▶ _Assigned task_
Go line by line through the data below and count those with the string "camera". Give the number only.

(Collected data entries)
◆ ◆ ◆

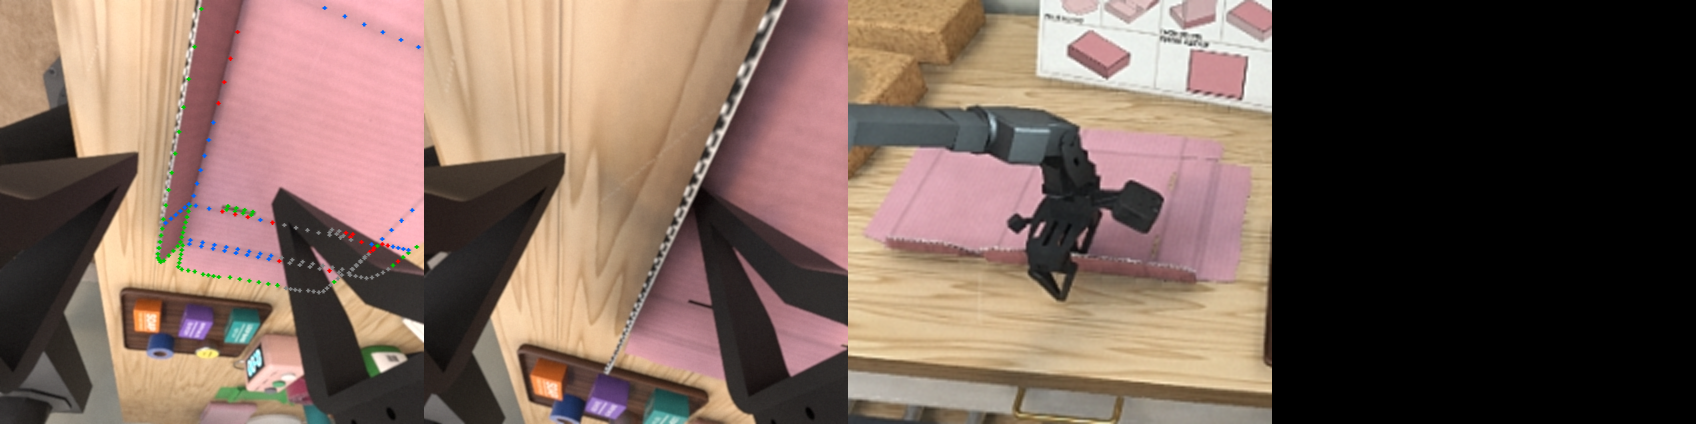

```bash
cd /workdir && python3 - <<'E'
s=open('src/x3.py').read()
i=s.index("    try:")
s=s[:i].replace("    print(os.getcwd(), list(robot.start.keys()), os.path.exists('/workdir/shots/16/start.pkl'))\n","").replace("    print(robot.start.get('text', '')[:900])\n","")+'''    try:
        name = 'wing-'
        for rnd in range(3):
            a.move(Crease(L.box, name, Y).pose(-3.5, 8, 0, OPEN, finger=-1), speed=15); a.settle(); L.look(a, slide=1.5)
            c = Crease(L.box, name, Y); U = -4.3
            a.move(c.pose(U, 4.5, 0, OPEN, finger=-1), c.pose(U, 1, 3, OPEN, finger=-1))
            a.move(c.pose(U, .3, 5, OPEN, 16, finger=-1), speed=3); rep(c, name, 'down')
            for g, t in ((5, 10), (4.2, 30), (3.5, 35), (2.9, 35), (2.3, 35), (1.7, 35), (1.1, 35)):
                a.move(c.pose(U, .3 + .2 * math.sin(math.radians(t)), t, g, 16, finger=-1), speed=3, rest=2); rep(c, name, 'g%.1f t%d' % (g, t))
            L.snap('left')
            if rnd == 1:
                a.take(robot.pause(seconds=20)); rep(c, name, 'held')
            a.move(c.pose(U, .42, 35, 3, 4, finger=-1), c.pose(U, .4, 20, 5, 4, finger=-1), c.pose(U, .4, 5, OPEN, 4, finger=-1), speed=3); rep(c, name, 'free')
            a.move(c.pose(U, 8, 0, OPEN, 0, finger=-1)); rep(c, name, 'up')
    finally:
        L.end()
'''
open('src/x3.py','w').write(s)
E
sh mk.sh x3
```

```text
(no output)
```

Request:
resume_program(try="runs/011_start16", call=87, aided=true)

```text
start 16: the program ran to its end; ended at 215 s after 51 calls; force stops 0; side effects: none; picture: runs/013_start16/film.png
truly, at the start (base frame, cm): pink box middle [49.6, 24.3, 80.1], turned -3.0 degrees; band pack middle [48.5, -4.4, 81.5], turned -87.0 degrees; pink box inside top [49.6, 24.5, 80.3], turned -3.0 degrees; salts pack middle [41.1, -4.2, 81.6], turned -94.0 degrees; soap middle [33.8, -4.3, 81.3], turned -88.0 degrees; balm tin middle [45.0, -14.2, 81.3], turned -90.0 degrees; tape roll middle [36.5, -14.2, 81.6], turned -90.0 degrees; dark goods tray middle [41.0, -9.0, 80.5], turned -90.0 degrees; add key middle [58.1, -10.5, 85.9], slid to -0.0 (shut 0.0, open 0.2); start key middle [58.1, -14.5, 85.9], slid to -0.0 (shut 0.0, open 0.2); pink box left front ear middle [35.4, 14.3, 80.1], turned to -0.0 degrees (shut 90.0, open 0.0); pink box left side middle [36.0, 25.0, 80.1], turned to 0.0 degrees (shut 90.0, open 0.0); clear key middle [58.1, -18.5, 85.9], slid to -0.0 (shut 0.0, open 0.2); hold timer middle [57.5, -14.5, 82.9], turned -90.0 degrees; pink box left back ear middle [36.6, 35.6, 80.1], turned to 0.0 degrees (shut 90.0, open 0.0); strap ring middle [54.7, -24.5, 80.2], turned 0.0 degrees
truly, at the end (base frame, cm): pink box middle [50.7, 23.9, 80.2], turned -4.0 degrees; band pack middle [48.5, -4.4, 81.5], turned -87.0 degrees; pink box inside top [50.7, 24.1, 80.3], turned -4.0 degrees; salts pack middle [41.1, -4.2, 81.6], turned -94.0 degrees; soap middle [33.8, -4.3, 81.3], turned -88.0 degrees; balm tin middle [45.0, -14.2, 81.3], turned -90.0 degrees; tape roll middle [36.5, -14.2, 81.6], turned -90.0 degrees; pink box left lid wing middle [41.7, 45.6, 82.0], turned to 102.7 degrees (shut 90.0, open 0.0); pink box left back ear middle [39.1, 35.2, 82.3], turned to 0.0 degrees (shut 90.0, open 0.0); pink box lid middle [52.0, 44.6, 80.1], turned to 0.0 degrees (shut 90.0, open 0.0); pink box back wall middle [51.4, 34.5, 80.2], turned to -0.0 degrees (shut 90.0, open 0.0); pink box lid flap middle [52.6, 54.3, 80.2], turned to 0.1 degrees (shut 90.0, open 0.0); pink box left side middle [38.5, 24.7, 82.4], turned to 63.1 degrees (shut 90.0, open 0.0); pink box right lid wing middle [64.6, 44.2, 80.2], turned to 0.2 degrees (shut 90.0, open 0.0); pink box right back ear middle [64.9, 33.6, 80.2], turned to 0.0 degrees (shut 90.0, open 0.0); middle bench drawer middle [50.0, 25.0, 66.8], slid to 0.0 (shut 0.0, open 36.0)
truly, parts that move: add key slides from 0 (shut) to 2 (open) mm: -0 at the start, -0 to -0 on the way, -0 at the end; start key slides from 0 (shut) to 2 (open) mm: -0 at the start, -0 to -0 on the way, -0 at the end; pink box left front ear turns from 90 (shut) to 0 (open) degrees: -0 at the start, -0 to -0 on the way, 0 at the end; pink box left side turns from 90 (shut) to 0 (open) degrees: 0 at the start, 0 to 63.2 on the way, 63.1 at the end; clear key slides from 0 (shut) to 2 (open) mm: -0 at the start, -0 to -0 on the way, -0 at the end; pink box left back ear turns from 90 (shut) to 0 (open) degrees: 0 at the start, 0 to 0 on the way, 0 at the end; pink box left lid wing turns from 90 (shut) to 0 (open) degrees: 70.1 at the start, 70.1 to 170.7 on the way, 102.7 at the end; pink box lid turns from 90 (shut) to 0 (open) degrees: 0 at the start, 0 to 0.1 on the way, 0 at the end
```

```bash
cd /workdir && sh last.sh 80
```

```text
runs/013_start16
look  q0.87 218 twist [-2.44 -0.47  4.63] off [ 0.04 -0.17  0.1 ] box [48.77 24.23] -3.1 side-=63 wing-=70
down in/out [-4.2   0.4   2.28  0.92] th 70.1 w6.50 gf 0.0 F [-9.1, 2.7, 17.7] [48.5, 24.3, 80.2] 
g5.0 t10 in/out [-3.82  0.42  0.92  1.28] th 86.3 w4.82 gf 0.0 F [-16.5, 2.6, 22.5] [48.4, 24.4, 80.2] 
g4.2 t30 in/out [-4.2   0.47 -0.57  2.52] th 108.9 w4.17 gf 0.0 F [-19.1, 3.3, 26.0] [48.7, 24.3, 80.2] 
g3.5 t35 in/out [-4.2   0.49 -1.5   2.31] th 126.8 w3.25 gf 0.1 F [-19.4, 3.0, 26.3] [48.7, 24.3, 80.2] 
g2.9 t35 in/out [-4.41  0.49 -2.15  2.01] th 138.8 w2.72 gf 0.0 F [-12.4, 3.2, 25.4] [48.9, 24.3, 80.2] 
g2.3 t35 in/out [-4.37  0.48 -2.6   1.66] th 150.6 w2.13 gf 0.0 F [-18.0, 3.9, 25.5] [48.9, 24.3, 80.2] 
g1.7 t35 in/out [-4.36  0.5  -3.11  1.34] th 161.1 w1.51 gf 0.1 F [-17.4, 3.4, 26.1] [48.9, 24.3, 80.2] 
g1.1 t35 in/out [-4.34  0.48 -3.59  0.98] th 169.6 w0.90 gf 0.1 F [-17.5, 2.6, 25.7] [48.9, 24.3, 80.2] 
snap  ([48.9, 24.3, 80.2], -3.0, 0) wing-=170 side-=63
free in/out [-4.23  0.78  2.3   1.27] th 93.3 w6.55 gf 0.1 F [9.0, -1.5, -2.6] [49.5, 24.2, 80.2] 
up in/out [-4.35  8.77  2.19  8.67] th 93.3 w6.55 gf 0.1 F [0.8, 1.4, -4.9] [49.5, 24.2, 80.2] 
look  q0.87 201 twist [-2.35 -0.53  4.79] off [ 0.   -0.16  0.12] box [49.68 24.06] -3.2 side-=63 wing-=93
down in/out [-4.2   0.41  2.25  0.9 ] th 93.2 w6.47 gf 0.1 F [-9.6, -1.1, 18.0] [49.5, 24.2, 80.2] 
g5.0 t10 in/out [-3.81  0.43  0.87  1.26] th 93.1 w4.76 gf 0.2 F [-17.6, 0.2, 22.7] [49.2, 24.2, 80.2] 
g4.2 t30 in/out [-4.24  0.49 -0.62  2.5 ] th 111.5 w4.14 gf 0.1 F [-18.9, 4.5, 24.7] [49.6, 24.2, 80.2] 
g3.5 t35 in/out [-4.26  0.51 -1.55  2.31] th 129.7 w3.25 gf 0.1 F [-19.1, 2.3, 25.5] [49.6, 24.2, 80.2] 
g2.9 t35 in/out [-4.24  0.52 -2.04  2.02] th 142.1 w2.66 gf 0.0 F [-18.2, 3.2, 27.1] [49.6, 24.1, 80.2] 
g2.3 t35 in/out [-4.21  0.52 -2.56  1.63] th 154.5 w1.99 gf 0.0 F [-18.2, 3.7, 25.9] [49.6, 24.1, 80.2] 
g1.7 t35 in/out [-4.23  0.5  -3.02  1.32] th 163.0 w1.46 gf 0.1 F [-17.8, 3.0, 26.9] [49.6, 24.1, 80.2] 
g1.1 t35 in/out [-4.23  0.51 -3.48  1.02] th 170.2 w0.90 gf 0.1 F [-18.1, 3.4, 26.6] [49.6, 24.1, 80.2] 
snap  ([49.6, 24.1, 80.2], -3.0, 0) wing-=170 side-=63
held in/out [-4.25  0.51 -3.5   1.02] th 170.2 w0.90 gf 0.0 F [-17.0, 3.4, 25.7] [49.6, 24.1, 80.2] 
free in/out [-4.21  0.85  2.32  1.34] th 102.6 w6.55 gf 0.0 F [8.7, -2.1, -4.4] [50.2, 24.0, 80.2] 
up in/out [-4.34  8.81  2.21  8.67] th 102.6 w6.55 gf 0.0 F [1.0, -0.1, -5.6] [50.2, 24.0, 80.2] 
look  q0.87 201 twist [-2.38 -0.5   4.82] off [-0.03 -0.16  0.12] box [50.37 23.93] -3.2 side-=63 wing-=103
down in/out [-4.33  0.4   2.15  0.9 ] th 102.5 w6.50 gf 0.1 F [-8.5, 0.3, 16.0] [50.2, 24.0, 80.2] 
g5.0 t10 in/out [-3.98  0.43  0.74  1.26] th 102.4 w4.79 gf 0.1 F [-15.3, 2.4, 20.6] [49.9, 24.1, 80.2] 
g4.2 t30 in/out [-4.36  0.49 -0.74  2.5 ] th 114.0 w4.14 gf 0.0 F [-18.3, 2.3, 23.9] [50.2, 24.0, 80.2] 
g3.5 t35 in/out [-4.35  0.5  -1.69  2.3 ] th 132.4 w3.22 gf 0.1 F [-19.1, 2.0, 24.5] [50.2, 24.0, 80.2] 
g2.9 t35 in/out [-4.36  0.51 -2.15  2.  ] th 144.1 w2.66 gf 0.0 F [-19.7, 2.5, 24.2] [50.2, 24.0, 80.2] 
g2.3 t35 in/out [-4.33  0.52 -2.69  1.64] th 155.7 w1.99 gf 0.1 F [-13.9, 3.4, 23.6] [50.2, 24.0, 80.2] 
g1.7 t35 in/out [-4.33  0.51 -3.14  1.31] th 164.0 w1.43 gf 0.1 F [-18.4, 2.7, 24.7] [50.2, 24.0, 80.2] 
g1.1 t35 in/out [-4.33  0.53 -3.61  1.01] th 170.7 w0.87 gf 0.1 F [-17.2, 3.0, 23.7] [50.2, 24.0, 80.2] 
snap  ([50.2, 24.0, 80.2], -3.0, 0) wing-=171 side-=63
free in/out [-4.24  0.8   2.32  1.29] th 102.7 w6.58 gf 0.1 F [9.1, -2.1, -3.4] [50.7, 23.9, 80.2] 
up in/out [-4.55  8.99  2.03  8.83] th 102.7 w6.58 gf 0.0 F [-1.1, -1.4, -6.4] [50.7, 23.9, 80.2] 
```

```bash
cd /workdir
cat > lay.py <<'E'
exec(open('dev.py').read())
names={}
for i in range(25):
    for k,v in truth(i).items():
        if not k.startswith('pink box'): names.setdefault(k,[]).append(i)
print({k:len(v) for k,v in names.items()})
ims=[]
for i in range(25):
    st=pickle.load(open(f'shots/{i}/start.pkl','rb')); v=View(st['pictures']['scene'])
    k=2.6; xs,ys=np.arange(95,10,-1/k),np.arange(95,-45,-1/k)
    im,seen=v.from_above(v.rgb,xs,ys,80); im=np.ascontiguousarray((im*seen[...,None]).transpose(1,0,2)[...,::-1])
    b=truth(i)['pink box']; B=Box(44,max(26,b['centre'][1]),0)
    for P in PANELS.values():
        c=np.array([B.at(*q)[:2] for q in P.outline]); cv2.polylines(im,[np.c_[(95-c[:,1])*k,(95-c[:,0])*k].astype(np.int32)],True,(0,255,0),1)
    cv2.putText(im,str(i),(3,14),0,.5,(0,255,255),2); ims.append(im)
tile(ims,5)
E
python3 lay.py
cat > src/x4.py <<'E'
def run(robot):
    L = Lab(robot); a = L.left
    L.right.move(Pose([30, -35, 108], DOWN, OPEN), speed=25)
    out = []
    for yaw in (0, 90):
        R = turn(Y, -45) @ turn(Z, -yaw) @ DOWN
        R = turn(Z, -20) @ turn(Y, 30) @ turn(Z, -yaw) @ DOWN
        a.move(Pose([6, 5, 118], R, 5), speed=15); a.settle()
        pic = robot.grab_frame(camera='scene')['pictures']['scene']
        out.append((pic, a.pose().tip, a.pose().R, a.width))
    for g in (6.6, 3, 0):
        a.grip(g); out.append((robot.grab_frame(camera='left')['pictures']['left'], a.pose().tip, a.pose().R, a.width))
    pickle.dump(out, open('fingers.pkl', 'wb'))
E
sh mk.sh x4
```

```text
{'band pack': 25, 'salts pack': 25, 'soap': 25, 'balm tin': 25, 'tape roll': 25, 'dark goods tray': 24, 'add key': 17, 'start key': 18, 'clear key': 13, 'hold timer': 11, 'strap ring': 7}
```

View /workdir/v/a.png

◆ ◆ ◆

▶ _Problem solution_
2